Podobnie jak poprzednim razem rozpocząłem od dokładnie tych samych ćwiczeń bez ciężarów.
Zrobiłem po 5 serii i dopiero wtedy przeszedłem do trudniejszych ćwiczeń.
Pierwsze zająłem się tricepsami, później kolejno bicepsami, barkami i na koniec
wykonałem jedno proste ćwiczenie wzmacniające plecy. Obciążenie było dokładnie
takie same jak ostatnim razem ale bardziej się zmęczyłem przy podobnej ilości
serii i powtórzeń.
Trenażer 20
Wtorek, 7 stycznia 2020 Kategoria szkoła, Zima, Zima 2020
Km: | 0.00 | Km teren: | 0.00 | Czas: | 01:00 | km/h: | 0.00 |
Pr. maks.: | 0.00 | Temperatura: | 12.0°C | HRmax: | 146146 ( 74%) | HRavg | 132( 67%) |
Kalorie: | 586kcal | Podjazdy: | m | Aktywność: Jazda na rowerze |
Po ćwiczeniach
siłowych przeszedłem do drugiej części treningu.
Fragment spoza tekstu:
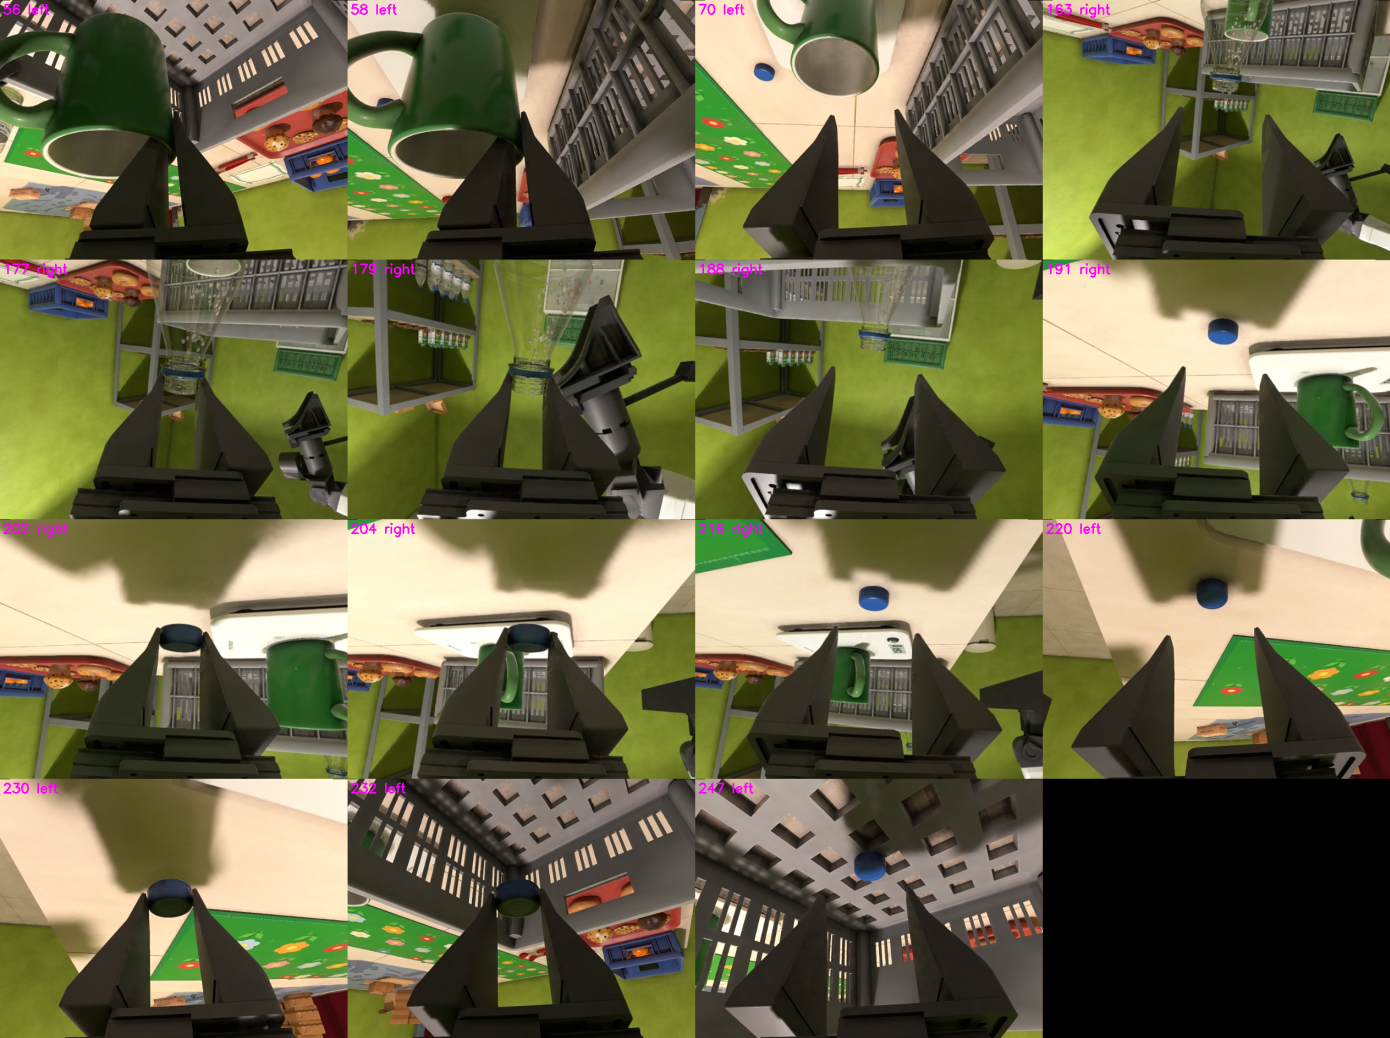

Tym razem po raz pierwszy w tym
roku zaplanowałem dłuższy odcinek w strefie 2. Na razie pomijałem takie
treningi w planie ale im bliżej wiosny tym więcej tlenówek w rozpisce
treningowej się znajdzie. Na razie z kilku powodów nie decyduje się na treningi
na zewnątrz i po raz kolejny skorzystałem z trenażera. Po krótkim rozkręceniu w
S1 wskoczyłem do 2 strefy i ze zmienną kadencją zrobiłem 40 minut i na koniec
kolejne 10 minut w 1 strefie. Po treningu tradycyjne już rozciąganie i
rolowanie mięśni.
Trenażer 19
Poniedziałek, 6 stycznia 2020 Kategoria Trenażer, Zima, Zima 2020
Km: | 0.00 | Km teren: | 0.00 | Czas: | 01:00 | km/h: | 0.00 |
Pr. maks.: | 0.00 | Temperatura: | 11.0°C | HRmax: | 124124 ( 63%) | HRavg | 115( 58%) |
Kalorie: | 453kcal | Podjazdy: | m | Aktywność: Jazda na rowerze |
Regeneracyjny początek tygodnia. Długo biłem się z myślami czy wybrać szosę czy trenażer, ostatecznie więcej argumentów znalazłem za tym aby wybrać trenażer. Przystąpiłem do drugiej jazdy w której chciałem wprowadzić wstawki kręcenia jedną nogą. Odrobiłem lekcje z ostatniego nieudanego podejścia i tym razem co 5 minut kręciłem po 20 sekund jedną nogą. Pierwszy raz był najcięższy, później już szło łatwiej. Aby było trudniej zwiększałem nieco obciążenie w trakcie treningu. Pierwsze powtórzenia udało się zrobić na kadencji ponad 80 a kolejne już poniżej tej wartości. Po kilku wstawkach już wiedziałem, ze prawa noga na ten moment jest ciut mocniejsza i dlatego kreci się nią łatwiej niż lewą. Nogi dzisiaj nie były takie złe i jestem gotowy na kolejne treningi jakie czekają mnie już w najbliższych dniach. W dalszym ciągu używam aplikacji z wirtualnymi trasami Rouvy. Na razie sprawdzam zagraniczne trasy, polskich jest mało a jak już to głównie płaskie. Mam kolejny cel na druga połowę najbliższego sezonu, jest to zakup kamery i nagranie kilku tras w pobliskich górach na zimowe treningi. Wyszukałem podjazd na Salmopol i już jutro go sprawdzę.
Marszobieg 16
Niedziela, 5 stycznia 2020 Kategoria Zima, Zima 2020
Km: | 19.00 | Km teren: | 0.00 | Czas: | 01:55 | min/km: | 6:03 |
Pr. maks.: | Temperatura: | 0.0°C | HRmax: | 175175 ( 89%) | HRavg | 147( 75%) | |
Kalorie: | 975kcal | Podjazdy: | m | Aktywność: Bieganie |
Przez noc spadło trochę śniegu.
Nie bardzo mi się chciało wychodzić z domu i dosyć późno wybrałem się w teren.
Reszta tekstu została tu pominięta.